Meglio così: Les Carabiniers è ovviamente un capolavoro (impossibile dire altrimenti, visto il clamoroso periodo di riferimento), fondamentale presa di posizione da parte del più teorico dei nerd francesi nei confronti di una delle annose questioni del cinema: la legittimità del war movie.
Altri tempi, in cui il valore semiotico della rappresentazione cinematografica coinvolgeva autori e critici in dibattiti infiniti sulle potenzialità del mezzo. Nel 1963, Godard tentò il disinnesco definitivo della feticizzazione della violenza militare, in un anti-film di guerra ovviamente irricevibile. Da studiare.
Nel Centro del Mirino – Wolfgang Petersen (1993)
Avviato ai cento anni, Clint Eastwood sta oggi mandando in sala il suo Cry Macho – ennesimo ritorno in scena da protagonista, seguito all’ennesimo addio alle scene (questa volta il film del ritiro designato era The Mule). Tanto vale prepararsi con uno dei suoi maggiori successi della terza età , recupero obbligatorio all’interno dell’assai fortunata corrente di thriller mainstream anni ’90.
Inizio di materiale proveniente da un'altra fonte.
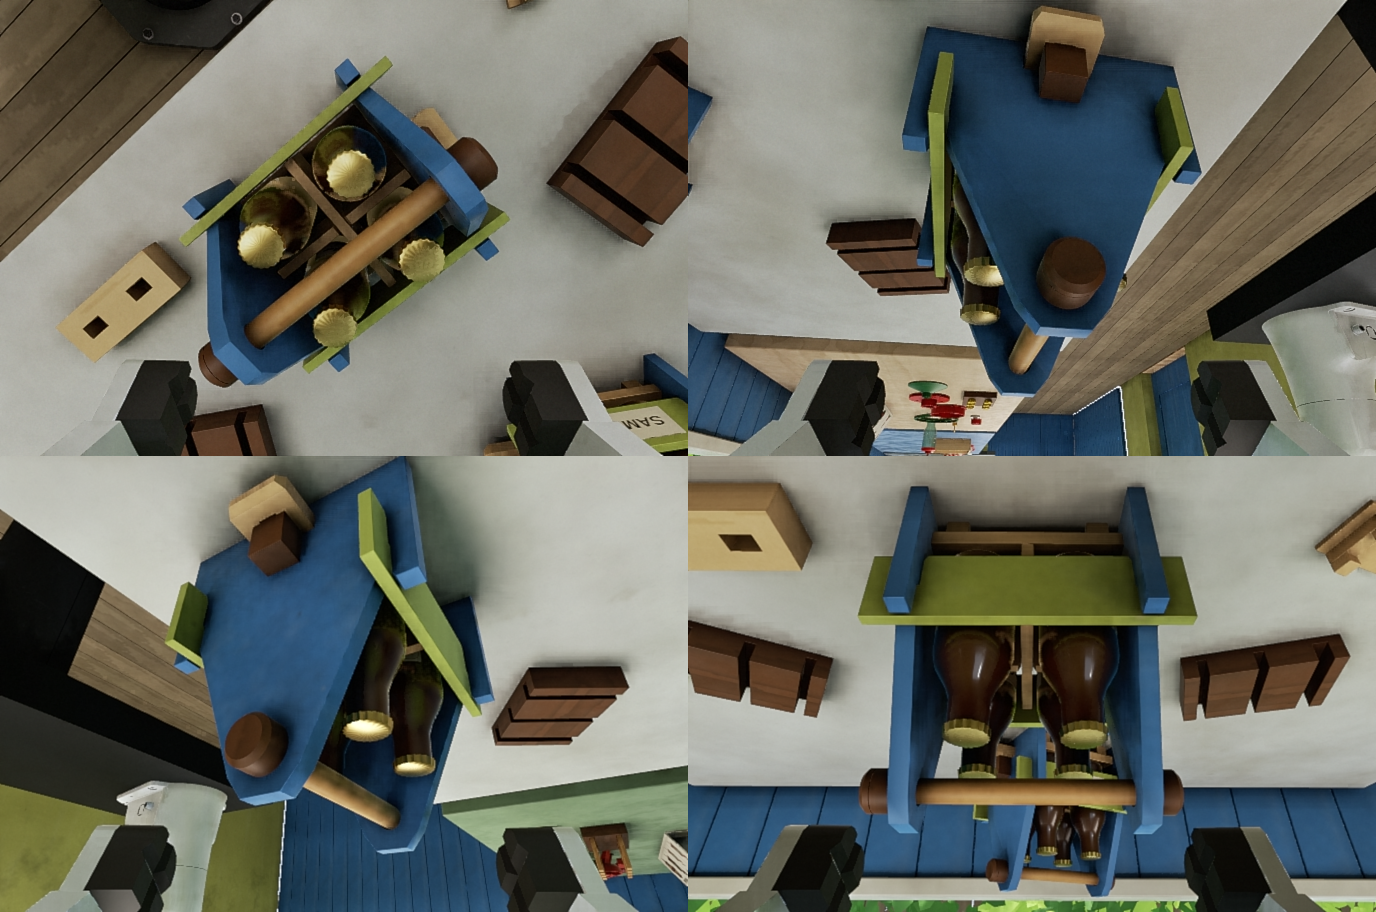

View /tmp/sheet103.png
Tra un Soldato Ryan e l’altro, nella colossale ondata di film-Oscar proposti da Netflix per il mese di ottobre, L’Età dell’Innocenza è quello che più di tutti rischia di passare sotto i radar.
Due decenni dopo l’esplosione autoriale, gli anni ’90 furono il periodo in cui gli ex enfants terribile della New Hollywood cercarono la consacrazione commerciale e i premi a lungo negatigli in terra natia; e mentre Spielberg collezionava Oscar come francobolli, il povero Scorsese cannava un progetto dopo l’altro.
Dopo il trionfo di Goodfellas, l’autore newyorkese aprì una fase produttiva criticamente sfortunata, fissandosi su progetti sempre più grandi (e paraculi); l’Oscar divenne una sorta di dichiarata ossessione personale, destinata a tormentarlo almeno per i successivi quindici anni (fino a The Departed). L’Età dell’Innocenza è ad oggi il film che aprì la stagione del “cinema di sistema” scorsesiano: elegante e tronfio, bellissimo e spesso poco capito.